Nach Auffassung des BGH waren die Anrechte beider Ehepartner zunächst zu Recht einer voranzustellenden Prüfung nach § 18 Abs. 1 VersAusglG unterzogen worden, da es sich - anders als im Verhältnis zu Anrechten Ost in der gesetzlichen Rentenversicherung - um Anrechte gleicher Art handele. Maßgebliche Bezugsgröße für die gesetzliche Rentenversicherung i.S.d. § 5 Abs. 1 VersAusglG seien Entgeltpunkte, also kein Rentenbetrag, so dass ein "anderer Fall" i.S.d. § 18 Abs. 3 VersAusglG vorliege und zu prüfen sei, ob die Differenz der korrespondierenden Kapitalwerte 120 % der monatlichen Bezugsgröße nach § 18 Abs. 1 SGB IV übersteige.
Da die Differenz der korrespondierenden Kapitalwerte über der bei Ehezeitende im Jahr 2009 geltenden Bagatellgrenze von 3.024,00 EUR liege und damit nicht gering sei i.S.d. § 18 Abs. 3 VersAusglG, könne von einem Ausgleich der Anrechte nicht abgesehen werden.
Bei gleichartigen Anrechten - wie im vorliegenden Fall - komme nur § 18 Abs. 1 VersAusglG zur Anwendung, nicht jedoch dessen Abs. 2.

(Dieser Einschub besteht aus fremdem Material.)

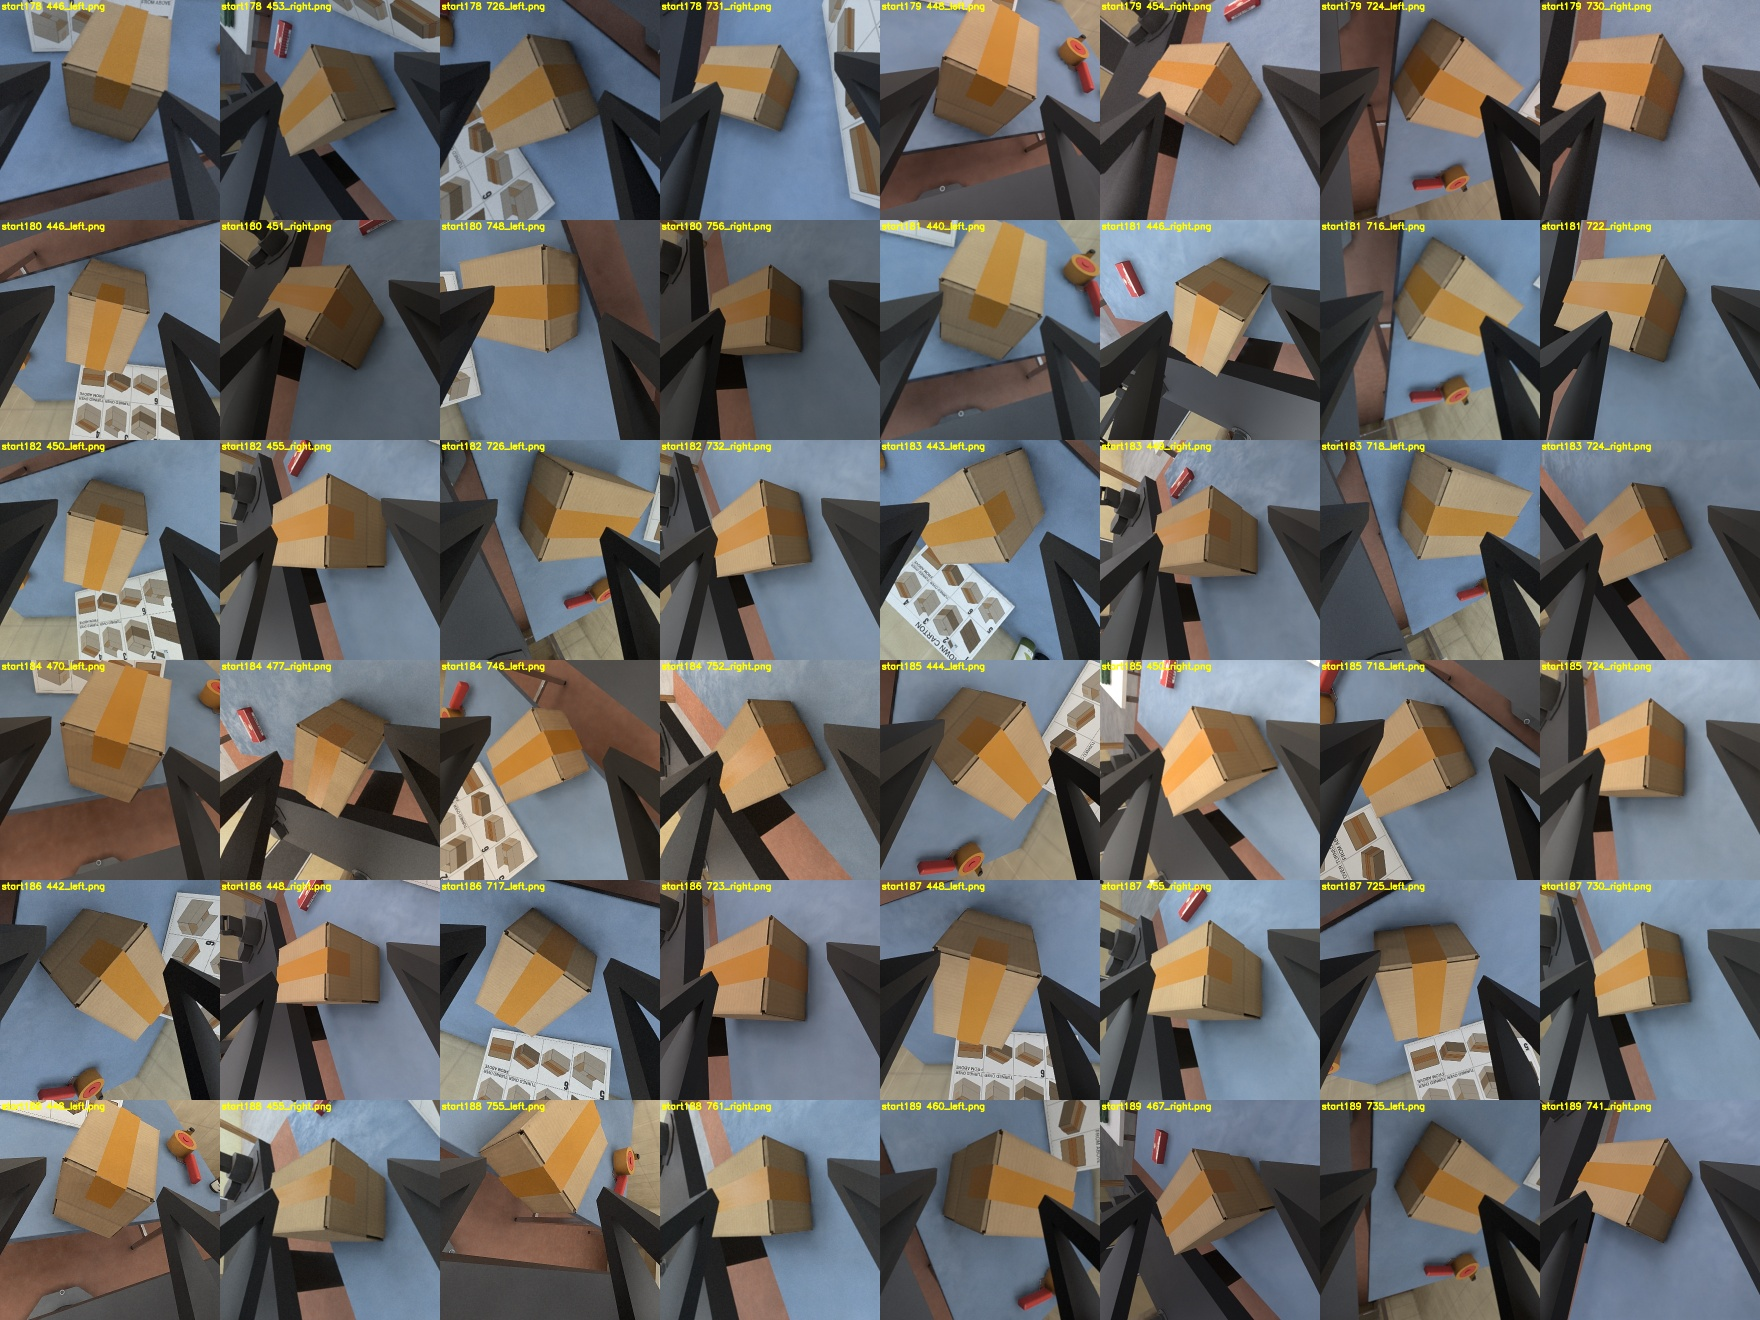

Dies habe zur Folge, dass jedenfalls dann, wenn die Differenz der Anrechte nicht geringfügig i.S.d. § 18 Abs. 3 VersAusglG sei, es keine Rolle mehr spiele, ob eines der Anrechte geringfügig sei. Vom Ausgleich dieses einzelnen Anrechts könne nicht mehr nach § 18 Abs. 2 VersAusglG abgesehen werden. Ziel des § 18 VersAusglG sei, unverhältnismäßig hohen Verwaltungsaufwand bei den Versorgungsträgern und das Entstehen von Splitterversorgungen zu vermeiden. Es entstehe aber kein nennenswerter Mehraufwand der Versorgungsträger, wenn eines von mehreren gleichartigen Anrechten geringfügig sei, weil in der Regel intern eine Verrechnung nach § 10 Abs. 2 VersAusglG stattfinde. Auch die Gefahr des Entstehens von Splitterversorgungen bestehe in einem solchen Fall nicht.
Hinweis
Mit dieser Entscheidung setzt der BGH seine bisherige Rechtsprechung zur generell eingeschränkten Anwendbarkeit des § 18 VersAusglG auf Anrechte der gesetzlichen Rentenversicherung fort. In Fällen mit nur zwei sich gegenüber stehenden Rentenanrechten West in der Deutschen Rentenversicherung wäre es tatsächlich nicht nachvollziehbar, wenn man ebenso wie das OLG nach der Feststellung, dass § 18 Abs. 1 VersAusglG wegen zu großer Differenz der beiden gleichartigen Anrechte nicht anwendbar sei, anschließend eines dieser Anrechte gemäß § 18 Abs. 2 VersAusglG ausschließen und damit den Halbteilungsgrundsatz praktisch in entgegen gesetzter Richtung verletzen würde, zumal weder eine Verwaltungsvereinfachung entstehen würde und auch das Risiko von Splitterversorgungen nicht bestehen würde.